Subimos al autobús los cuatro y seguimos hablando, hasta que yo me bajé. Al otro día, le pedí disculpas por mi vecina, porque ella pensaría que él era mi ligue, o algo así. Entonces él me dijo que eso no le importaba, pues estaba muy a gusto conmigo, y la edad sólo importa a las personas que miden el tiempo. Y él, que estaba enfermo de ELA, y todos los días iba a rehabilitación (lo cual él decía que era su trabajo), vivía el momento y no pensaba en el tiempo. Pero desde que me conocía a mí había pasado una cosa increíble: decía que le dolía menos todo el cuerpo, y que se ponía muy contento al verme. No sabía por qué, pero le pasaba. Según los médicos, ya debería estar en silla de ruedas.

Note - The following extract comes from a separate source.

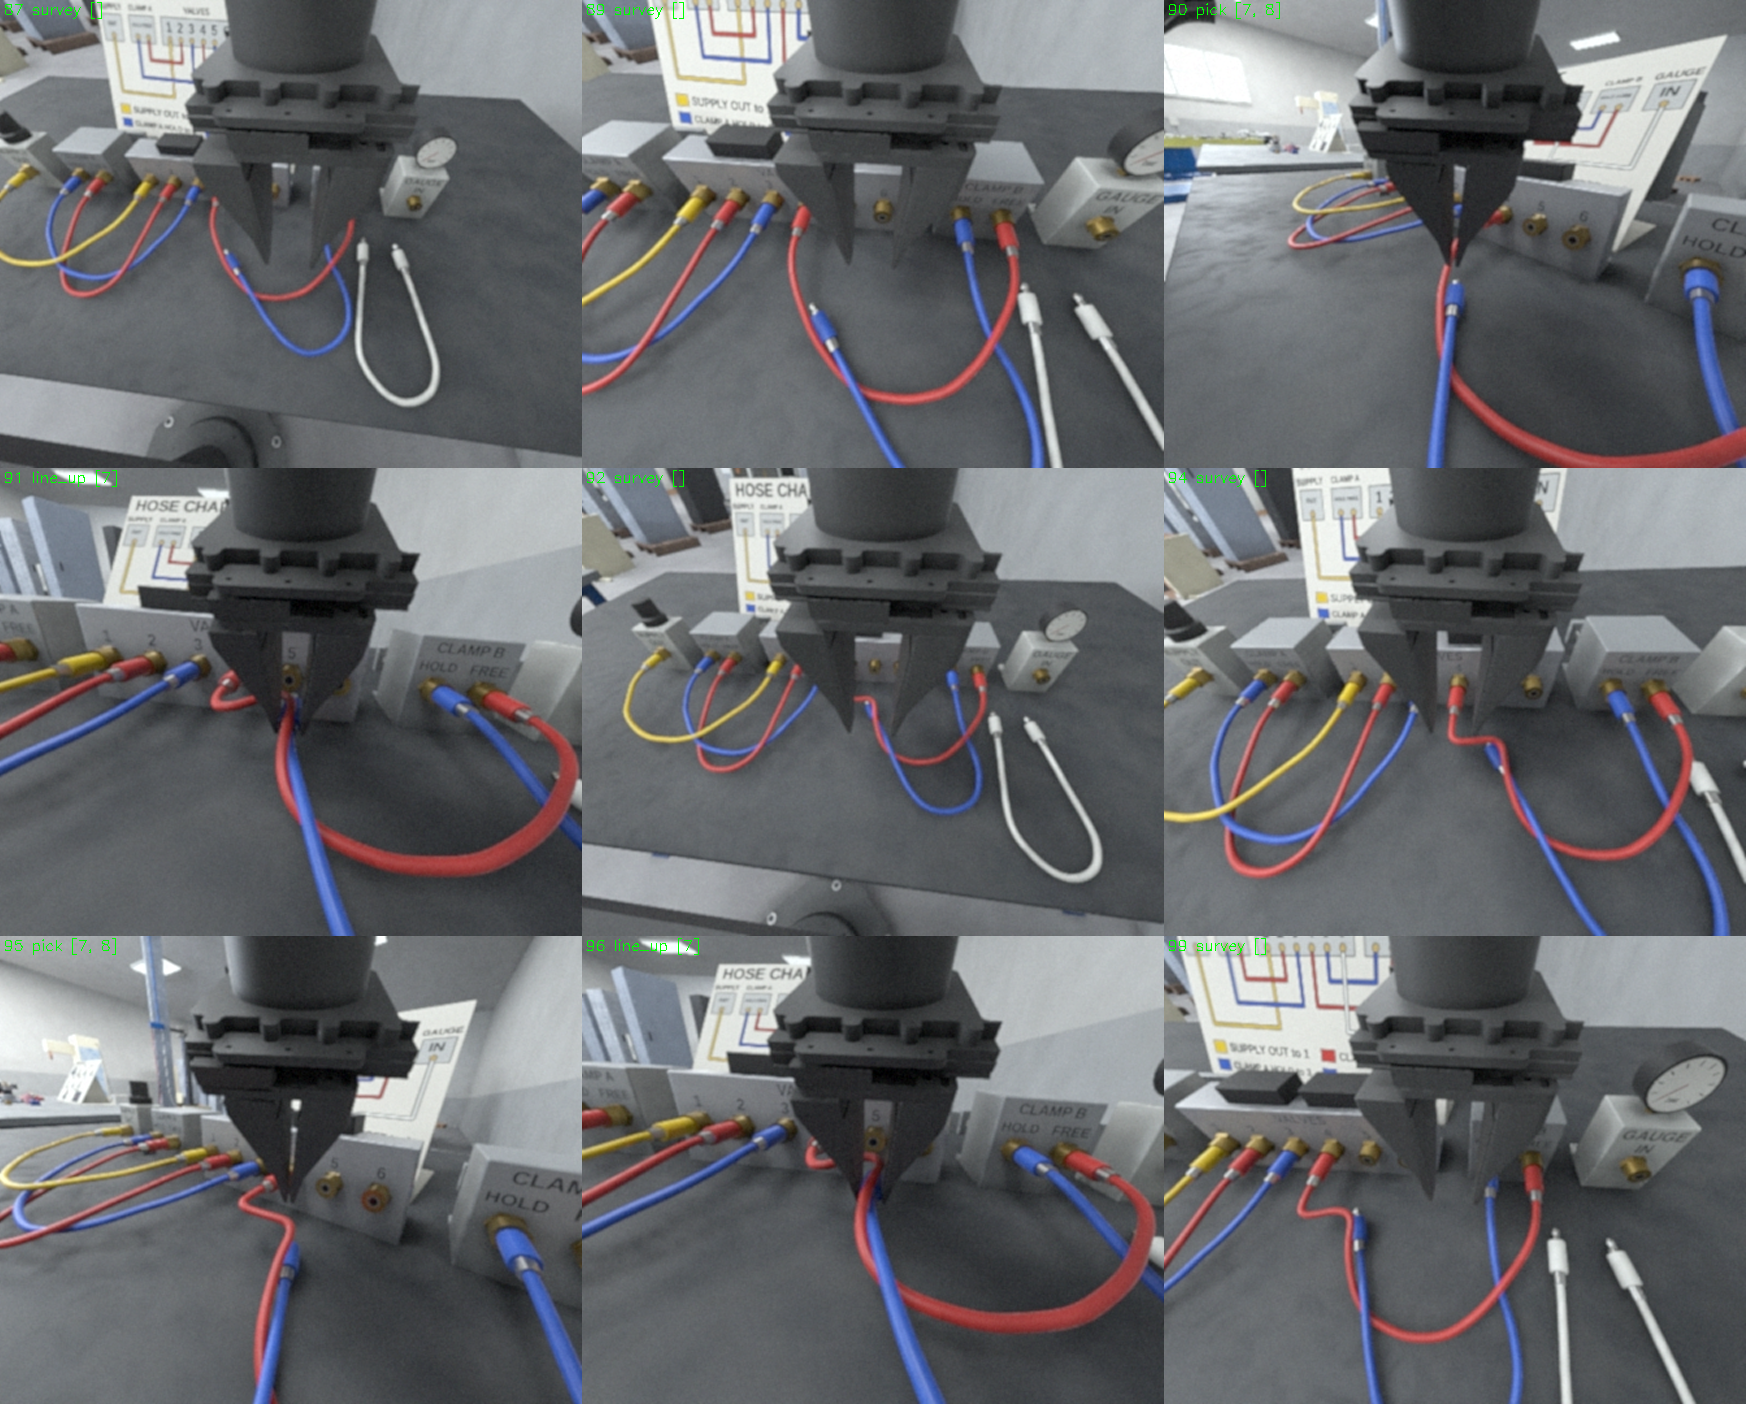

Pasaron los meses, y un día no volvió a aparecer. Seis meses después, vi a su madre en la parada del autobús. Venía a darme las gracias, pues el tiempo que su hijo compartió conmigo, fue muy feliz. Para entonces, ya estaba en la cama del hospital sin poderse mover. Quise ir a verlo, pero su madre no me dejó. Él quería que lo recordara como era. Veinte días después de eso, sentí que él había fallecido. Estaba yo en el autobús, sentada, y sentí como si alguien me acariciara la cara y me besara, y empecé a escuchar la canción que él cantaba detrás de mí. Miré, y no vi a nadie. La letra decía: “Tirantantrán, tirantantrero, tengo una novia rubia que es lo que más quiero, tiene gracia y tiene salero. Tirantantrán, tirantantrero, es que no lo sabes madre, que es un ángel del cielo...”

Y esta canción, de vez en cuando me viene al oído, y sigo viendo sus cabellos largos, sus ojos marrones y su sonrisa. Porque para mí sigue cantando y viajando por el cielo.